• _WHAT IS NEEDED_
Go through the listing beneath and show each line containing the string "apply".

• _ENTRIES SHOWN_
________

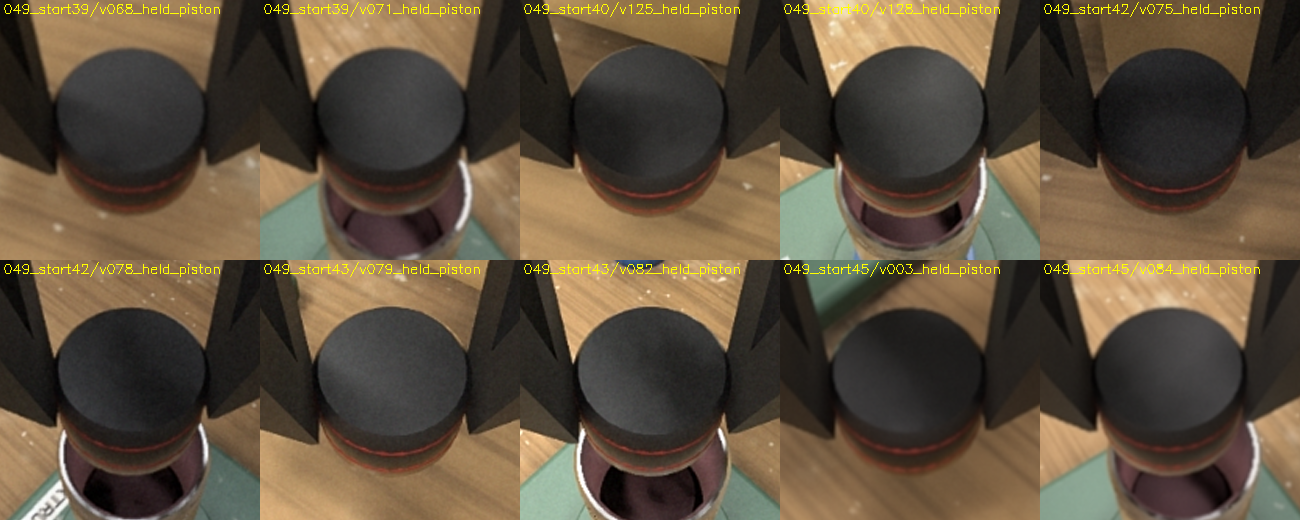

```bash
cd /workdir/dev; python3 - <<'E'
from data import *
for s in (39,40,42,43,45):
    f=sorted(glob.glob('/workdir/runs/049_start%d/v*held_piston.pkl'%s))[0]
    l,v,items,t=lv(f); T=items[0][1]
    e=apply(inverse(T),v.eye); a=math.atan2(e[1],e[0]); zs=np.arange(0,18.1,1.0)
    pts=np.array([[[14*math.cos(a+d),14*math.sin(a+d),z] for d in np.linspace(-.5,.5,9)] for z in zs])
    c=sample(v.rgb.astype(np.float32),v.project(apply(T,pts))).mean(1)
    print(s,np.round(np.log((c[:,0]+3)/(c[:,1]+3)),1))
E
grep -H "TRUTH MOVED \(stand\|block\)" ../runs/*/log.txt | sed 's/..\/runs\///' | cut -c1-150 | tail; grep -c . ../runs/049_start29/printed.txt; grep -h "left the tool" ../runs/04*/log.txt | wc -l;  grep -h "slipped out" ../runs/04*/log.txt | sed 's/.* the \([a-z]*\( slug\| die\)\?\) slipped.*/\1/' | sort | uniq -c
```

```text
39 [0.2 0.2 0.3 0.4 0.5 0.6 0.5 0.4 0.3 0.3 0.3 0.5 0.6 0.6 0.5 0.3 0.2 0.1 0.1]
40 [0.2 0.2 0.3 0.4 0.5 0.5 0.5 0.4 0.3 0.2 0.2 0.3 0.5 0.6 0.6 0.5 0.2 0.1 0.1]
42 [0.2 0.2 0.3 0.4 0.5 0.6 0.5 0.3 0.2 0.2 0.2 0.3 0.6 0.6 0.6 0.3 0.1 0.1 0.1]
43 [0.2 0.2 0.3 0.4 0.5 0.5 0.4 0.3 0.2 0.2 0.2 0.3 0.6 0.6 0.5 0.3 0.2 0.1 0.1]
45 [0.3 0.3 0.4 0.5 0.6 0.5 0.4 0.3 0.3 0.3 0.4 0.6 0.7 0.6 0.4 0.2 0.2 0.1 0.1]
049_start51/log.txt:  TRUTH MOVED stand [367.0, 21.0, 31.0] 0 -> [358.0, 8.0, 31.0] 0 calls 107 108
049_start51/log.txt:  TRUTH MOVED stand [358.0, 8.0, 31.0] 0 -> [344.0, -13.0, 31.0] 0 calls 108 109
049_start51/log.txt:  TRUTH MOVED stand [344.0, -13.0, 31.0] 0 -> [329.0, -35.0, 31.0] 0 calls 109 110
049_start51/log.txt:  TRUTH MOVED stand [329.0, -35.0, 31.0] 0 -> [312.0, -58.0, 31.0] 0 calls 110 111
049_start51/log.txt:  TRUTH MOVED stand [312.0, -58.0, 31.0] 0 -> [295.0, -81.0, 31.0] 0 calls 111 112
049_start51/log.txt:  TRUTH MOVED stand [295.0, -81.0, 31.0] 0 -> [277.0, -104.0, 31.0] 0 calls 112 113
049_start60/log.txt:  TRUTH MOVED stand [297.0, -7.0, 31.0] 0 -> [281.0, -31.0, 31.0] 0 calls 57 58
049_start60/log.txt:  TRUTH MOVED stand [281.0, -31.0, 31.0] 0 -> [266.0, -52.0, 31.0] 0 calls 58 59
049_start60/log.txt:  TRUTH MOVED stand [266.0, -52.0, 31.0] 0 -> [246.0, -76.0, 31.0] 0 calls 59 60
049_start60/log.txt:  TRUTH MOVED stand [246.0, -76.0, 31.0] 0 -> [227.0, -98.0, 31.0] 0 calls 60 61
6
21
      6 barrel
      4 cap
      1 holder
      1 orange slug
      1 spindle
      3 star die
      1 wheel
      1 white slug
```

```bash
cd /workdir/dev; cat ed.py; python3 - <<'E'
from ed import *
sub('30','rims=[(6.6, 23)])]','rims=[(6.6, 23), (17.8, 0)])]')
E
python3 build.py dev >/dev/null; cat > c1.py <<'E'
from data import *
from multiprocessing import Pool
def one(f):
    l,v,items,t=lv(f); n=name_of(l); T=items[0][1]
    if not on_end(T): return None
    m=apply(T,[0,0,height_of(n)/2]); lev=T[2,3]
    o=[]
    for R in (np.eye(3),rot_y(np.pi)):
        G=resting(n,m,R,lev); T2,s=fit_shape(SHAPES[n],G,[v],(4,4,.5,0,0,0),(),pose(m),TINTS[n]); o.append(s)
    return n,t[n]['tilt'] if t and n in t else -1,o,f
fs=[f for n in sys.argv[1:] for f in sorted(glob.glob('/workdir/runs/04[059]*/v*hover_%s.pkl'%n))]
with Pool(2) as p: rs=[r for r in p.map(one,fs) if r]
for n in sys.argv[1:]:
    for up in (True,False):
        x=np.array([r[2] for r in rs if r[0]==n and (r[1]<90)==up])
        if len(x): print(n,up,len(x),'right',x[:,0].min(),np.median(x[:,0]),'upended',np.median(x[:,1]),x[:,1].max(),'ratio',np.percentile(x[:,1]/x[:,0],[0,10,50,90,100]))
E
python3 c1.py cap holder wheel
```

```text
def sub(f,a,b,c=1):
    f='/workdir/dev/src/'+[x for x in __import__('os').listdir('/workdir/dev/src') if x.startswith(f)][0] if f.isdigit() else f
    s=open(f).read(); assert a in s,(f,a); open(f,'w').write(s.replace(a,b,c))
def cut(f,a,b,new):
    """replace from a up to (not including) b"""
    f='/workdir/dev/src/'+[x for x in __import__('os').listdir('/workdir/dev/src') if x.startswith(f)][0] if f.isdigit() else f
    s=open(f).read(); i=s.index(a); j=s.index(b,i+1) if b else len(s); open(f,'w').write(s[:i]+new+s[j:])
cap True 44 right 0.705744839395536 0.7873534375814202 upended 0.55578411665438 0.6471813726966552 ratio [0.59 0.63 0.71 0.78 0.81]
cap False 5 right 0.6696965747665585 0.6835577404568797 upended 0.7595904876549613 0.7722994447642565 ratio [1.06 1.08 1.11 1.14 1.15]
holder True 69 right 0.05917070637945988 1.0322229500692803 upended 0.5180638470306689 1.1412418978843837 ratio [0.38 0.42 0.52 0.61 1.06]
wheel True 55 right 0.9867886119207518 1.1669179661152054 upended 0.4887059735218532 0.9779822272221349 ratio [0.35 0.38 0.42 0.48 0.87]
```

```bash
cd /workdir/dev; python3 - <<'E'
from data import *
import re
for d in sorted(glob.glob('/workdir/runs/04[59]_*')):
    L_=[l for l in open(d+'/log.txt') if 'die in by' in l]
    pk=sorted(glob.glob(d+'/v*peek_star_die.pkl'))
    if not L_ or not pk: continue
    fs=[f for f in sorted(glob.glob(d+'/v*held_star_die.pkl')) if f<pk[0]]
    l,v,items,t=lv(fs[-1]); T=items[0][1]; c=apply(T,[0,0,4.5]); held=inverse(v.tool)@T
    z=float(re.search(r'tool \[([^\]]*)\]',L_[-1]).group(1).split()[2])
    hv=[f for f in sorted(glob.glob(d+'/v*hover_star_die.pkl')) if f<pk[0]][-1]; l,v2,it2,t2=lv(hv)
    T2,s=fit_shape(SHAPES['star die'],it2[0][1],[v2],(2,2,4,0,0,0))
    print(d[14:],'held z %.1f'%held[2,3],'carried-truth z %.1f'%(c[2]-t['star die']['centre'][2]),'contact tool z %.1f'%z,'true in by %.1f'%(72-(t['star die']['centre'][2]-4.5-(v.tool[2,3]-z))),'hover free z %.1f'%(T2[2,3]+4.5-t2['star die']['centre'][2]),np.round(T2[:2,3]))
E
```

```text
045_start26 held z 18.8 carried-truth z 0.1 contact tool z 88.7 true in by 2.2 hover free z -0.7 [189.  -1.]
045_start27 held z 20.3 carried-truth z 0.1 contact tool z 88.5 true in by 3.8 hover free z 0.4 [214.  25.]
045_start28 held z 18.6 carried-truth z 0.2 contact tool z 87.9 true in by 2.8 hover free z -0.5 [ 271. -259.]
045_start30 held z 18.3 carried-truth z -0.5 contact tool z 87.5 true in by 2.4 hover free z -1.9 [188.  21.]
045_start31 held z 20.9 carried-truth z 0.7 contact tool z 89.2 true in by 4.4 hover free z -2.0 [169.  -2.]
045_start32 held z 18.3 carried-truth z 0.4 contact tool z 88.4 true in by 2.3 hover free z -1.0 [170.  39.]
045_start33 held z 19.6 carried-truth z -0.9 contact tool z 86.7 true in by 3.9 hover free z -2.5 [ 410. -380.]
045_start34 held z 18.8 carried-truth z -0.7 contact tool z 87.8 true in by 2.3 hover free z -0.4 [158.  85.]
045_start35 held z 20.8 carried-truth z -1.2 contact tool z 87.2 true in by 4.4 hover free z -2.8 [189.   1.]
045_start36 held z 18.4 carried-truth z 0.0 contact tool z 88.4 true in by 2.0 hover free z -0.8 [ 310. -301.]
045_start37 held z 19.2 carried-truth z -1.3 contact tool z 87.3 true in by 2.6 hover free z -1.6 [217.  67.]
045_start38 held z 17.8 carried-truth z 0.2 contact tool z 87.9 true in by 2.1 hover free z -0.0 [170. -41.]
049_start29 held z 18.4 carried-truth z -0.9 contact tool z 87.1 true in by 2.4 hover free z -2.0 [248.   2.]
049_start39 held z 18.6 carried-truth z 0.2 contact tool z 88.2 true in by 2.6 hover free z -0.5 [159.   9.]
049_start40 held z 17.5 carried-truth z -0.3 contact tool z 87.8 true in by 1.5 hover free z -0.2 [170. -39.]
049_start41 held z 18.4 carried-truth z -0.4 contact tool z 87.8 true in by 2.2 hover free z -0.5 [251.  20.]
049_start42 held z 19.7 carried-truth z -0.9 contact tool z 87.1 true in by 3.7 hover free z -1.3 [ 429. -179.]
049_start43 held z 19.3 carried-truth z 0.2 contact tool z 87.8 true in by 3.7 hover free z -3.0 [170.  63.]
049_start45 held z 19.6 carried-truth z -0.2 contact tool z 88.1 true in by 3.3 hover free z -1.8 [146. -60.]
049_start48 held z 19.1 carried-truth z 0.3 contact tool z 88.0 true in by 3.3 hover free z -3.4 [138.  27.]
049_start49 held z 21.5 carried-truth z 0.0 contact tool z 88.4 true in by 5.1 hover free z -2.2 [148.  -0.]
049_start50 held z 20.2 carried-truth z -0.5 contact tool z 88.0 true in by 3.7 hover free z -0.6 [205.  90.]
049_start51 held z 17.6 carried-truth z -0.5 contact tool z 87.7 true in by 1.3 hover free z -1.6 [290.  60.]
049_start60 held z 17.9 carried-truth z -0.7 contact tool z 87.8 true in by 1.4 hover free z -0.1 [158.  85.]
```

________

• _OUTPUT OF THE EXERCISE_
    e=apply(inverse(T),v.eye); a=math.atan2(e[1],e[0]); zs=np.arange(0,18.1,1.0)
    c=sample(v.rgb.astype(np.float32),v.project(apply(T,pts))).mean(1)
    m=apply(T,[0,0,height_of(n)/2]); lev=T[2,3]
    l,v,items,t=lv(fs[-1]); T=items[0][1]; c=apply(T,[0,0,4.5]); held=inverse(v.tool)@T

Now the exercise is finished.